Personal information
- Full name: Mboyo Iyomi Tusevo
- Date of birth: 18 April 1984 (age 42)
- Place of birth: Zaire (now DR Congo)
- Position: Forward

Senior career*
- Years: Team / Apps / (Gls)
- 2007–2008: Churchill Brothers S.C. /  / (12)
- 2008–2009: Dempo S.C. /  / (3)
- 2009–2010: Al-Saqr SC
- 2011–2012: C.R. Caála

= Mboyo Iyomi =

Congolese footballer

Mboyo Iyomi (born 18 April 1984) is a Congolese-Somalian former professional footballer who predominantly played as a forward. He last played for Angolan Girabola outfit C.R. Caála in 2012. Besides Congo, he has played in Angola, Yemen, and India.

==Club career==
===Churchill Brothers===
Iyomi was born. in DR Congo.

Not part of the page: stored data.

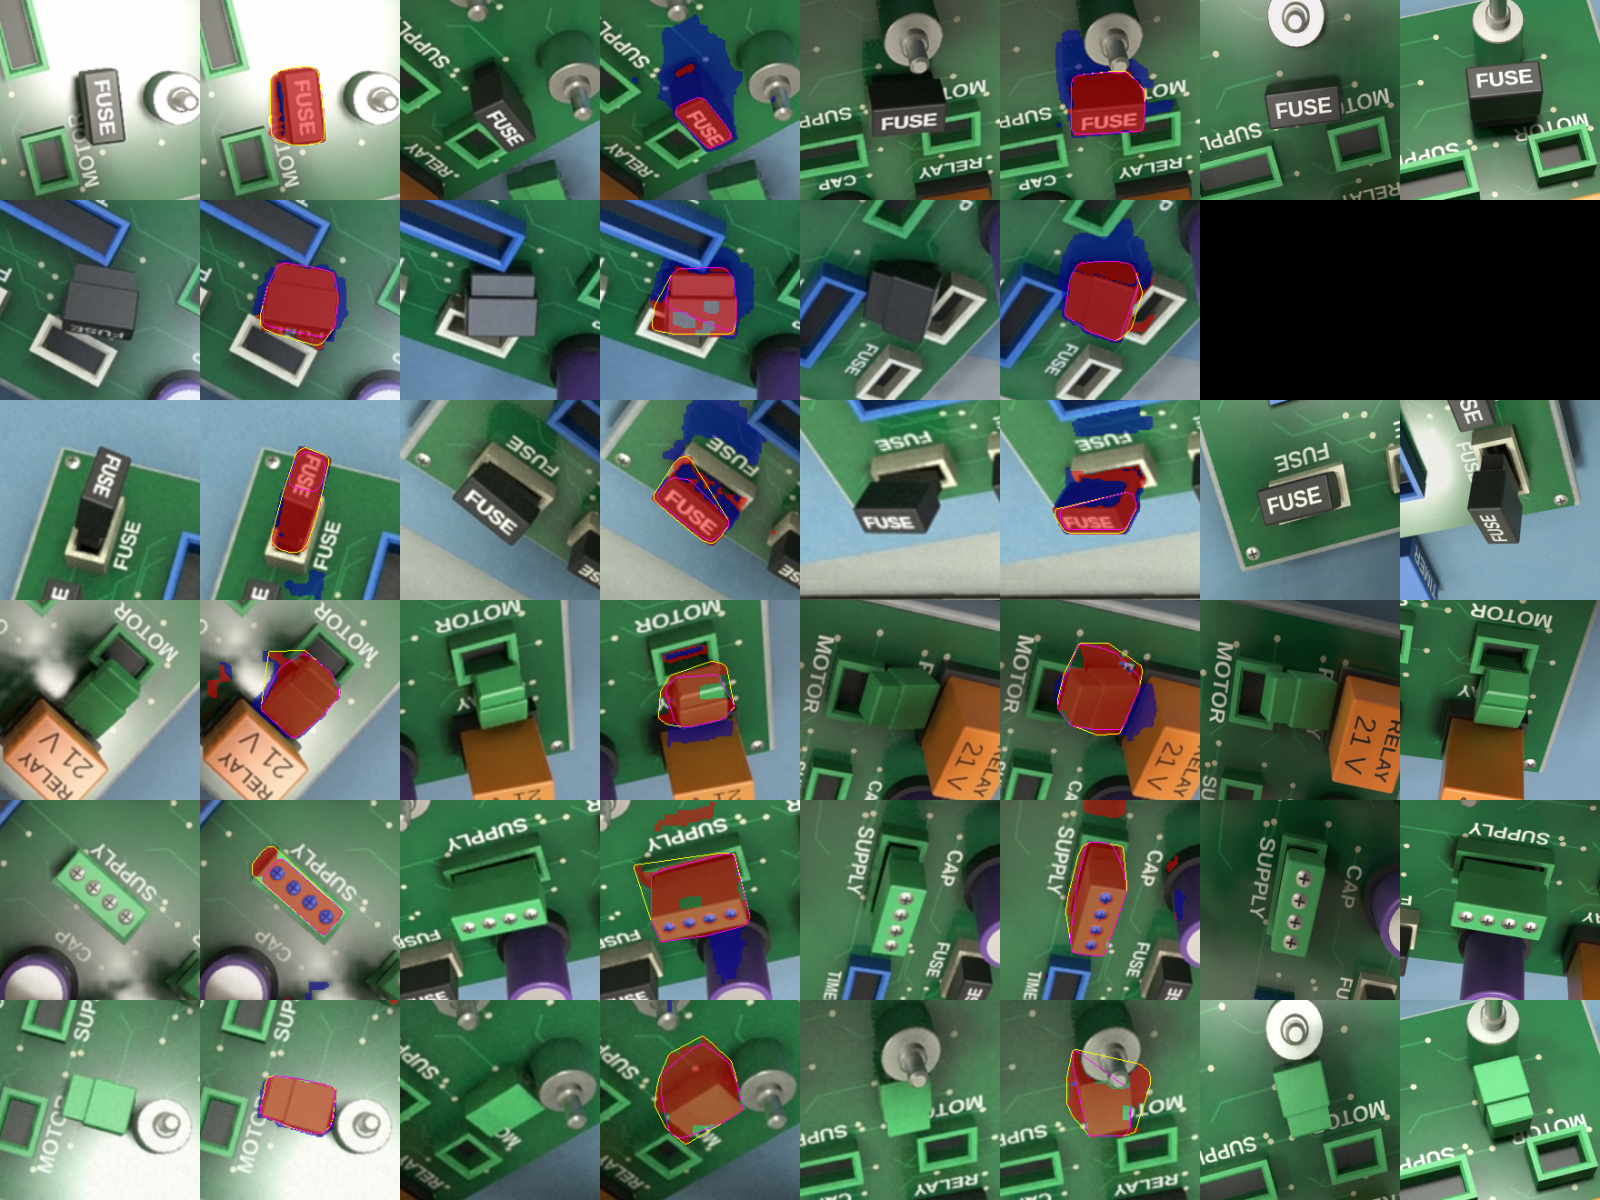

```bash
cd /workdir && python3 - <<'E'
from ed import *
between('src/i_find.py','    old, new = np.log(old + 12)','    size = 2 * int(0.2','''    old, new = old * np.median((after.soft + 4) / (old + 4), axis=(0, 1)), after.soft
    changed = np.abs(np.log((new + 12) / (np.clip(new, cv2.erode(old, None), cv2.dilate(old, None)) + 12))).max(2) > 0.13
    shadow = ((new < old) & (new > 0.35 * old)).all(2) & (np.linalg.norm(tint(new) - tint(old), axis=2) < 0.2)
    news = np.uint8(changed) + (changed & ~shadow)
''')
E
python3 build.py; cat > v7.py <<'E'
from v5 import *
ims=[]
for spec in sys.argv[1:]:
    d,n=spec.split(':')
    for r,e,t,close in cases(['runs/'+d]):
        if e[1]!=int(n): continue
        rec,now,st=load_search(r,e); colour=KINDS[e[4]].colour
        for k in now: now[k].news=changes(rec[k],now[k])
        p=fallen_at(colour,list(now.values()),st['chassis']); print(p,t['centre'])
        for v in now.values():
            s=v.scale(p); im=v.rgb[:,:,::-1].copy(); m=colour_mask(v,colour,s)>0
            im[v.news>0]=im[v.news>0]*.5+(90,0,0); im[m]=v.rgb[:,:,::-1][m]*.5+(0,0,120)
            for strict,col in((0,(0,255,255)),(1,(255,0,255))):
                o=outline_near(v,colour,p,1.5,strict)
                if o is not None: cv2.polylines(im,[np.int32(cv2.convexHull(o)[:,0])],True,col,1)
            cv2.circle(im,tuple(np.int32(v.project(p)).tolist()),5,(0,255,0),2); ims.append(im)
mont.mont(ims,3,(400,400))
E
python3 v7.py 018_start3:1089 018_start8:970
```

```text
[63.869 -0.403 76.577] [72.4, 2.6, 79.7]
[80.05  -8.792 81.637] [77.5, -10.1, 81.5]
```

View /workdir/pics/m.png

He began his professional career in India at I-League side Churchill Brothers SC in 2007. Describing his situation at Churchill Brothers for 2007–08 season, Iyomi stated that "With Felix and Odafa at Churchill, I am an extra which I don’t want to be," implying that he was a used as a third-string striker.

In the 2007–08 I-League, he debuted for Churchill against Sporting Clube de Goa on 25 November 2007, where he scored a goal. He showed his talent and skills, scoring all total 12 goals for the Red Machine.

With Churchill Brothers, he also appeared in the 2008 IFA Shield and made the Semi-finals. He scored 4 goals including a goal against Mahindra United FC in the semis.

===Dempo SC===
Ahead of the 2008–09 I-League, Iyomi secured a contract with Dempo SC. He bagged a hat-trick in a 3–3 stalemate with Churchill Brothers, his previous club.

He has appeared with Dempo in the 2008 AFC Cup, where he scored 2 goals against Al-Safa of Lebanon and Home United FC of Singapore. However, the Congolese-born forward got hold of an injury to the groin in 2009, causing him to part ways with Dempo and not participate in the prilimenary rounds of the AFC Champions League.

===Al Saqr===
Suffered a ligament injury with Al-Saqr in 2010 which required a recovery program lasting one week which exacerbated the situation.

===Recreativo da Caála===
In 2011, he signed with Angolan Girabola outfit Recreativo da Caála. He spent half a season with the club and was in the 2012 Angola Cup winning squad.

==Personal life==
Iyomi was born on 18 April 1984 in Kinshasa, largest city of Zaire (now DR Congo). He later moved to Somalia and started playing football.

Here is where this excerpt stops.